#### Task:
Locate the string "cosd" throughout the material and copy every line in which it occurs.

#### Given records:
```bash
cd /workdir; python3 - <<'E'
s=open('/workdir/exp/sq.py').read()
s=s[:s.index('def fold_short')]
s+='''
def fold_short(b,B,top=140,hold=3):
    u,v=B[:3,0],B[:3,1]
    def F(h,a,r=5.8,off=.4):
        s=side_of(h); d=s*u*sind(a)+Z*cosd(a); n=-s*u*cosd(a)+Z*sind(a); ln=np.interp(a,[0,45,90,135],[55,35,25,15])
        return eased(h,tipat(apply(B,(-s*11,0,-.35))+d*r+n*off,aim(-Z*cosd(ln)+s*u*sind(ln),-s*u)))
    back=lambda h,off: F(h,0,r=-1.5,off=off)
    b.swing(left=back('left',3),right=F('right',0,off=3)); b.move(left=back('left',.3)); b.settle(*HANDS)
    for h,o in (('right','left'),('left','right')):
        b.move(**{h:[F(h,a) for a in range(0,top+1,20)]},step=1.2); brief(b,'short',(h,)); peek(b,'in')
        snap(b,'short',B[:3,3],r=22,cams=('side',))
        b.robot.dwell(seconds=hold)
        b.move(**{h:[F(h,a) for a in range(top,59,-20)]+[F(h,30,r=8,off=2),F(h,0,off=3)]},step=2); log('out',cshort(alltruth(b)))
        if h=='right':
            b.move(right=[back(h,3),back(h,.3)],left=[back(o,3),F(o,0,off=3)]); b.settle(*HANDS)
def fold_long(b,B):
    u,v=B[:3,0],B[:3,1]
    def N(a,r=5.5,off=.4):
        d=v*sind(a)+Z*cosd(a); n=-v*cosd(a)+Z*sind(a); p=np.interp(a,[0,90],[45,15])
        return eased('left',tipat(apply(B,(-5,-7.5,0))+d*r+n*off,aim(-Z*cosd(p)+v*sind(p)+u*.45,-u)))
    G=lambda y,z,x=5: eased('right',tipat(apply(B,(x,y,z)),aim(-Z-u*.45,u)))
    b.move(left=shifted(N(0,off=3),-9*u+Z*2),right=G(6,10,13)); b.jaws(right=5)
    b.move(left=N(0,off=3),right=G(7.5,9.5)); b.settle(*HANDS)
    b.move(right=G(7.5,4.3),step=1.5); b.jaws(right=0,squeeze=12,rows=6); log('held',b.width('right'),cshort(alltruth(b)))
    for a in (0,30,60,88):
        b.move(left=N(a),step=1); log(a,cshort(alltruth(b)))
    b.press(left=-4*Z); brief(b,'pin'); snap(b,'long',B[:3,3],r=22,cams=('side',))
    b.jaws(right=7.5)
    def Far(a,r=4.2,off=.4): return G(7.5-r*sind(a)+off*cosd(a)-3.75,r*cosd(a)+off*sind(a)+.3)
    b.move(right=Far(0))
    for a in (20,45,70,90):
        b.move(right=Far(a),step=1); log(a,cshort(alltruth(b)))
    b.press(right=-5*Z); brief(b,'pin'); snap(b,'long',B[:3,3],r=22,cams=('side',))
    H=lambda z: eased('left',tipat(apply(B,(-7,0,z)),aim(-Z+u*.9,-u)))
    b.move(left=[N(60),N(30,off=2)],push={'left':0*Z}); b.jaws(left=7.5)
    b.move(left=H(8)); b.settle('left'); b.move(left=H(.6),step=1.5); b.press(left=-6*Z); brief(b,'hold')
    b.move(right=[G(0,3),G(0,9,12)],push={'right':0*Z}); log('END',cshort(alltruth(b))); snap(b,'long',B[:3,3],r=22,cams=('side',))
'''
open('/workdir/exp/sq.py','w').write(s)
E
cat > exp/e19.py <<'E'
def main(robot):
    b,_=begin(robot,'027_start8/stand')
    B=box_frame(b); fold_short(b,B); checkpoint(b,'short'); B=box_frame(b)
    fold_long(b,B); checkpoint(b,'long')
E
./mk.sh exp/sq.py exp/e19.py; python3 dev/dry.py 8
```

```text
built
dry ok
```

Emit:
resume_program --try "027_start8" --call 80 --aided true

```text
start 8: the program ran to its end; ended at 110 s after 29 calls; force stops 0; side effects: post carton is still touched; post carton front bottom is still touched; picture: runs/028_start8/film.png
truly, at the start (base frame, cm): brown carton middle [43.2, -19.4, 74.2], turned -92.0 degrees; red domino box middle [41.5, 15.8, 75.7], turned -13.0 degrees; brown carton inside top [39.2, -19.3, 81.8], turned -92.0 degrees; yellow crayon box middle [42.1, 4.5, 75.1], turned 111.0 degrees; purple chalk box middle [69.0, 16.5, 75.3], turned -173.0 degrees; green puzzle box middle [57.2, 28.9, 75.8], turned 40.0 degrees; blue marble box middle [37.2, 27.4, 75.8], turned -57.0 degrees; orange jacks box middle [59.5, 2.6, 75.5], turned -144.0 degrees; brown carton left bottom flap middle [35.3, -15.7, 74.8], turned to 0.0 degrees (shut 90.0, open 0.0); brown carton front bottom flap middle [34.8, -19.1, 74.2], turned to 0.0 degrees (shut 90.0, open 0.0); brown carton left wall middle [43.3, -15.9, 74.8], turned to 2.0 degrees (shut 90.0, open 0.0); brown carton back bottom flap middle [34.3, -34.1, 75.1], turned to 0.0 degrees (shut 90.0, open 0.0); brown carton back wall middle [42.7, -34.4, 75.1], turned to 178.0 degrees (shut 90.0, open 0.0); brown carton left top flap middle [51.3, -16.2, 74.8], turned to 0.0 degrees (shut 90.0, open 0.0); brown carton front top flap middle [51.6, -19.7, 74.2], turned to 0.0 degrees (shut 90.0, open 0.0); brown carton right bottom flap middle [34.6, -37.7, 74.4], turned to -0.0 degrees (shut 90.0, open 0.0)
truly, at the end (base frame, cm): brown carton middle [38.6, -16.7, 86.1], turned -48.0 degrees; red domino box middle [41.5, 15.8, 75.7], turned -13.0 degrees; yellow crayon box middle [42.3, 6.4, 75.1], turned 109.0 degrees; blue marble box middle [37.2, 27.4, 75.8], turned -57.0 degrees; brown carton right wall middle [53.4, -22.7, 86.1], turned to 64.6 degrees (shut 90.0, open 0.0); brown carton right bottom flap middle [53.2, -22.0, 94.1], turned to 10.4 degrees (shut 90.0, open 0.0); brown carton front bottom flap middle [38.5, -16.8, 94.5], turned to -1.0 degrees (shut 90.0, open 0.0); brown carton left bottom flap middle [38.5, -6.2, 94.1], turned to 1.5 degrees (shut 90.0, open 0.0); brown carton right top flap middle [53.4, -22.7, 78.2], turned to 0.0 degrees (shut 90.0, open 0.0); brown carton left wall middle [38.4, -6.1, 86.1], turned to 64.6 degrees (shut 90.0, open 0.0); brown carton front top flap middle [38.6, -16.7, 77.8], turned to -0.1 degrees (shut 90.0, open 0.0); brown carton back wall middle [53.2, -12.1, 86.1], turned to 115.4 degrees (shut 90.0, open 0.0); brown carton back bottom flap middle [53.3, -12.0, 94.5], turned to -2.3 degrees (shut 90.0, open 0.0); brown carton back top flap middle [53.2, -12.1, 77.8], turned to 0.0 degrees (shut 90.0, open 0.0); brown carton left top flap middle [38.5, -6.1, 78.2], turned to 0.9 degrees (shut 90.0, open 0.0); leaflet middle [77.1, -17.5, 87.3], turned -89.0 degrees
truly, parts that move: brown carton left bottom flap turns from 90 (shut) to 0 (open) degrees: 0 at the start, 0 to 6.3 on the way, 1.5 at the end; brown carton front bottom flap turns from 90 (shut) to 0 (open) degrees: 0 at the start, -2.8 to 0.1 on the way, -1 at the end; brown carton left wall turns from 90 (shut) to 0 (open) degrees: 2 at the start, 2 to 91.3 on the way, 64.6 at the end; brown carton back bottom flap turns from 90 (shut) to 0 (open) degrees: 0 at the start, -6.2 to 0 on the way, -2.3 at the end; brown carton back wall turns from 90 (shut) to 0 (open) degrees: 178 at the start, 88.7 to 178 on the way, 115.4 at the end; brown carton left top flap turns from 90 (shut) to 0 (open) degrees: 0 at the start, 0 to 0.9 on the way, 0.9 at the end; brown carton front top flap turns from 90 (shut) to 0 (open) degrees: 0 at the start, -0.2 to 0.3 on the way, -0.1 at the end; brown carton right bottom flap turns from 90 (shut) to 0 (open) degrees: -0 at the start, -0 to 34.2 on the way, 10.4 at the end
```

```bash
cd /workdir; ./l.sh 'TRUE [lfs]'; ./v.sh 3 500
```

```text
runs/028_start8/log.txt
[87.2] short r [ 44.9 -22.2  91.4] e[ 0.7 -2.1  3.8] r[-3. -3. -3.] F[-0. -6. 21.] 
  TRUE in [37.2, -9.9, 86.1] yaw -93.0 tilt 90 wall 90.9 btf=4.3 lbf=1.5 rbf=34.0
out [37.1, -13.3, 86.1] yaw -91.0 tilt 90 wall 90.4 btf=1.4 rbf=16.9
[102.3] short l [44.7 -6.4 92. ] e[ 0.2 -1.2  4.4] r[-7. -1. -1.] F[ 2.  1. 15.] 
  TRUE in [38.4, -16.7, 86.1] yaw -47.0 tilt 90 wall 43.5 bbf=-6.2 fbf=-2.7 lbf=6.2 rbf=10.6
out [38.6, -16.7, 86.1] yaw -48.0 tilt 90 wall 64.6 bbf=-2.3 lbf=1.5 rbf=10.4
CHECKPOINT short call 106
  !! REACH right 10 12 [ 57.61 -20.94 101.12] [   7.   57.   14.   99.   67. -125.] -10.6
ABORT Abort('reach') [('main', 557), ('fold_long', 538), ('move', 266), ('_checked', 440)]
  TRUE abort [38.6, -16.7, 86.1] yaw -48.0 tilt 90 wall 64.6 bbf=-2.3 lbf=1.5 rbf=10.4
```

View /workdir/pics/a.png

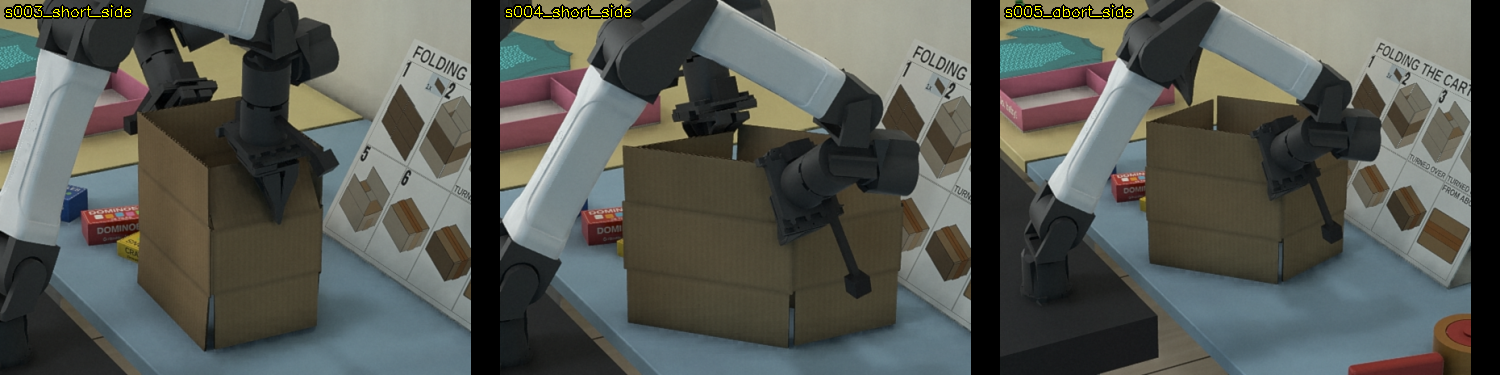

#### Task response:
        s=side_of(h); d=s*u*sind(a)+Z*cosd(a); n=-s*u*cosd(a)+Z*sind(a); ln=np.interp(a,[0,45,90,135],[55,35,25,15])
        return eased(h,tipat(apply(B,(-s*11,0,-.35))+d*r+n*off,aim(-Z*cosd(ln)+s*u*sind(ln),-s*u)))
        d=v*sind(a)+Z*cosd(a); n=-v*cosd(a)+Z*sind(a); p=np.interp(a,[0,90],[45,15])
        return eased('left',tipat(apply(B,(-5,-7.5,0))+d*r+n*off,aim(-Z*cosd(p)+v*sind(p)+u*.45,-u)))
    def Far(a,r=4.2,off=.4): return G(7.5-r*sind(a)+off*cosd(a)-3.75,r*cosd(a)+off*sind(a)+.3)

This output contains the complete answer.